Lixi DengYinhua ChenYanlin AnFeng ZhangPing ZhouChenghong MouYuyu Chen^*

• Moutai Institute, Renhuai, China

Introduction: Sorghum is one of the most important grain crops and industrial crops, and its planting environment is at risk of heavy metal pollution such as cadmium. However, the gene expression characteristics and changes in metabolic flux of sorghum in response to cadmium stress still need to be further revealed. Methods: The glutinous sorghum variety "HongYingZi" was treated with 200 μM of cadmium acetate, and samples were collected at a total of eight time points (including the control group and 3h, 6h, 9h, 12h, 24h, 48h, and 72h after treatment) for transcriptome sequencing. The original sequencing data was filtered, aligned, assembled for transcripts, and identified for differentially expressed genes using software such as fastp, Hisat2, StringTie, and DEGseq. Meanwhile, UPLC-MS/MS was used to detect metabolites in all samples. Co-expression analysis was performed using the WGCNA R package, and the expression levels of related genes were verified by qRT-PCR. Results: In this study, transcriptome sequencing and metabolome analysis were performed on sorghum samples treated with cadmium.
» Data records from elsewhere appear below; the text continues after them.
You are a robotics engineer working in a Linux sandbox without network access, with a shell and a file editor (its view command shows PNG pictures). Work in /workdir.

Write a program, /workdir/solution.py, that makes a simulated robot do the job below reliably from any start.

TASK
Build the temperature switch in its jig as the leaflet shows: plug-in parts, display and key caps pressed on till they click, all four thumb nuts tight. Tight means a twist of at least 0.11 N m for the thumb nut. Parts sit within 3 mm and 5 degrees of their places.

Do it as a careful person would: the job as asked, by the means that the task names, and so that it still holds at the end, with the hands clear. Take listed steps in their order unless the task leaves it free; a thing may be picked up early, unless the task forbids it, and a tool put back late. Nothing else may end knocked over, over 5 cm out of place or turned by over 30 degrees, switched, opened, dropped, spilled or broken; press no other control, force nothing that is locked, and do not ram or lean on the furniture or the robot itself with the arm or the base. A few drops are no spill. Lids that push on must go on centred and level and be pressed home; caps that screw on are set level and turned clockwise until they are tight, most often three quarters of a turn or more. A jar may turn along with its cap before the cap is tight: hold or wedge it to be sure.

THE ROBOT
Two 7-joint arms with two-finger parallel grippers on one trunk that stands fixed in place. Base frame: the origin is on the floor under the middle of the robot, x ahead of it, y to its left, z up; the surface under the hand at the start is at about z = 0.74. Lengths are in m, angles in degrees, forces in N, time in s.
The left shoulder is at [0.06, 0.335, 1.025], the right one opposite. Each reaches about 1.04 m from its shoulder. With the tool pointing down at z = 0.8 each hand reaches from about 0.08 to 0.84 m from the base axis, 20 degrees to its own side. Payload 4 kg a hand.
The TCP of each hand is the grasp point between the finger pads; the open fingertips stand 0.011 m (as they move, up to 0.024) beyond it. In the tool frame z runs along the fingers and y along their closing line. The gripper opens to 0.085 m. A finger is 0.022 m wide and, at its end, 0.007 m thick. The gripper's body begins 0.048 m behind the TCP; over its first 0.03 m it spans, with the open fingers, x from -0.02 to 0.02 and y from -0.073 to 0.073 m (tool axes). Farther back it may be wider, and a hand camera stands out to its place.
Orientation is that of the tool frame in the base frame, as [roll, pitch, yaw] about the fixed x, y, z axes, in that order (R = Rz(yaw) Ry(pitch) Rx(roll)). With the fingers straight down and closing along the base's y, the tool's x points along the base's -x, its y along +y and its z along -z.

The results showed that a total of 2,299 differentially expressed genes were identified among different samples, including important transcription factors such as AP2/ERF, bHLH and MYB-related families. Although the number of differential genes among different groups varied greatly from 171 (CK vs TM3h) to 1,410 (CK vs TM9h), these differential genes were mainly significantly enriched in pathways such as metabolic pathways, arachidonic acid metabolism, and starch and sucrose metabolism. Meanwhile, metabolome detection identified 4,656 metabolites in 21 major categories. Although the total content of metabolites showed no significant difference among different samples, 68 amino acids and their derivatives, 16 flavonoids, 21 alkaloids, 92 organic acids and other differential metabolites were identified. Twelve gene modules related to amino acid content were identified through WGCNA analysis. qRT-PCR analysis showed that the expression levels of these genes were highly consistent with the transcriptome results. Discussion: Our research reveals the gene expression profiles and metabolite change characteristics of glutinous sorghum in response to cadmium treatment, which provided data support and new insights for further revealing the genetic mechanism and metabolic flux basis of sorghum in response to cadmium.